She participated in the withdrawal from Narvik in April 1940 and
on 6 December 1940, was bombarded from shore as her launches brought
of the wounded at Tobruk. In February 1941, the ship joined her
sistership Dorsetshire in evacuating the wounded from the besieged
Tobruk, before operating from the Red Sea to South Africa, Australia
and New Zealand repatriating wounded soldiers.
At
12.57 hours on 7 April 1942, German u-boat U-453 fired a spread
of four torpedoes at a steamer of 10,000 gross tonnes and heard
three detonations after 47 seconds. HMHS Somersetshire was not
recognised as a hospital ship by the U-boat anf ortunately she
was carrying no patients. The hit was on the starboard side, forward,
and Somersetshire settled by the head with a list. One crew member
and six Royal Army Medical Corps staff were lost. 114 crew members,
64 medical staff members and two stewardesses abandoned ship in
13 lifeboats. The crew later reboarded her and managed to reach
Alexandria on the port engine and assisted by tugs.

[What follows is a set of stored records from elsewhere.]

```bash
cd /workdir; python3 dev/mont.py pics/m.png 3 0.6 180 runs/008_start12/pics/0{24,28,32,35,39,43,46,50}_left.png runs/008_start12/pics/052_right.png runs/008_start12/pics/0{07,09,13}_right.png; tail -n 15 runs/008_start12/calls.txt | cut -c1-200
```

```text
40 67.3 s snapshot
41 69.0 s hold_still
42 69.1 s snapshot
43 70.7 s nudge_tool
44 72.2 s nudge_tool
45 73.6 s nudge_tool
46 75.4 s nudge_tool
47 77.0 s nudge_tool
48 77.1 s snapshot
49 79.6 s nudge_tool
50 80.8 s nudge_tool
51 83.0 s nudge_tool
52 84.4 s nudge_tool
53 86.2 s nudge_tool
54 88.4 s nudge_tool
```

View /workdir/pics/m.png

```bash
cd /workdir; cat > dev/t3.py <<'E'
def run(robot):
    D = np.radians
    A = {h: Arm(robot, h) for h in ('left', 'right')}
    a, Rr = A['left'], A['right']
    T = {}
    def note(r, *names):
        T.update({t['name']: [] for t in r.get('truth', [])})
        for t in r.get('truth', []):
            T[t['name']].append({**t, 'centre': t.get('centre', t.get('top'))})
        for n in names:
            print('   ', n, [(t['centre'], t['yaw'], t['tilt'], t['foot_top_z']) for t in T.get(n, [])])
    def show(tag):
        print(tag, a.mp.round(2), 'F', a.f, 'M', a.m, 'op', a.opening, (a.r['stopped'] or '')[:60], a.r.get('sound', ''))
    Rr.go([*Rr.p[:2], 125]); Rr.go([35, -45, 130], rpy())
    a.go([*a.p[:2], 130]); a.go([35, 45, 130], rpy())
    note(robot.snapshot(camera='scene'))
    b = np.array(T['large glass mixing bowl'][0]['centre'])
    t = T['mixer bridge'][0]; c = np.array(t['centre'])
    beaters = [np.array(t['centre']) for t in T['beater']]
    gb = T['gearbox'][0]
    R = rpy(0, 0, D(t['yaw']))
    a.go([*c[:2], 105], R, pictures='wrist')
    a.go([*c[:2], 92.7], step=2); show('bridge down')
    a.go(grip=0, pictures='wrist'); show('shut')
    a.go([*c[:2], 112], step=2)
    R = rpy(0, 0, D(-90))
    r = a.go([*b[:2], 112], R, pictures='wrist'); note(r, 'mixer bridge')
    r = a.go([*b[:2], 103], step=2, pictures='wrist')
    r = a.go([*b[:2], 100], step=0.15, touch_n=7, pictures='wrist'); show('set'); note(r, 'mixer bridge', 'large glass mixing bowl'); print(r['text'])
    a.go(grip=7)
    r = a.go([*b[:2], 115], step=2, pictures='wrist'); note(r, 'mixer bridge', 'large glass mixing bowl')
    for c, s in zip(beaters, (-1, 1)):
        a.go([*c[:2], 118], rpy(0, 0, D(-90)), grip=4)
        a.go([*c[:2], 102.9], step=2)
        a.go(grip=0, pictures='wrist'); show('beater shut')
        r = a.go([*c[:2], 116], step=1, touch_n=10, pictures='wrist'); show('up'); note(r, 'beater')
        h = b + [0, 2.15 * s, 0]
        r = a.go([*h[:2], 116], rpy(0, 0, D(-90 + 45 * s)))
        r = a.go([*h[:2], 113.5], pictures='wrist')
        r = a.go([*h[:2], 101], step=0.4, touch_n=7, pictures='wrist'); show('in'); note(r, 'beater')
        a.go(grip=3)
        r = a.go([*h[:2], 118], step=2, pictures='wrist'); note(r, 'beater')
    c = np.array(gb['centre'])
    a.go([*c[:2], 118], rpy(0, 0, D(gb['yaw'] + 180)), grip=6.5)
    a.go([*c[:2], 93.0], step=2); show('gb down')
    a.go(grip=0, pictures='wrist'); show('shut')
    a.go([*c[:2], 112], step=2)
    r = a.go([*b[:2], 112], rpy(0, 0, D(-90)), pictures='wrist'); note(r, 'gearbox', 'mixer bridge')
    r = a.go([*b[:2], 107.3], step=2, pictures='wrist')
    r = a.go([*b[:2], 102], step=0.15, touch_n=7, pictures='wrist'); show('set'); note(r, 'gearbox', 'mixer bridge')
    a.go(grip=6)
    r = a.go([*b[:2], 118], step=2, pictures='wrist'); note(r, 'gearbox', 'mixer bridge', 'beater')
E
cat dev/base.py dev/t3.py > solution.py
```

The remaining
survivors were picked up by a Greek destroyer.
From
1944 to 1946, the Somersetshire sailed all over the world as a
hospital ship and finishing up in the Pacific. In February 1948,
the ship was decommissioned and rebuilt until November by Harland
& Wolff to a passenger ship with accommodation for 550 passengers.
In 1953, the ship briefly returned to trooping to East Africa
during the Mau Mau troubles and in 1954 was broken up by Thos.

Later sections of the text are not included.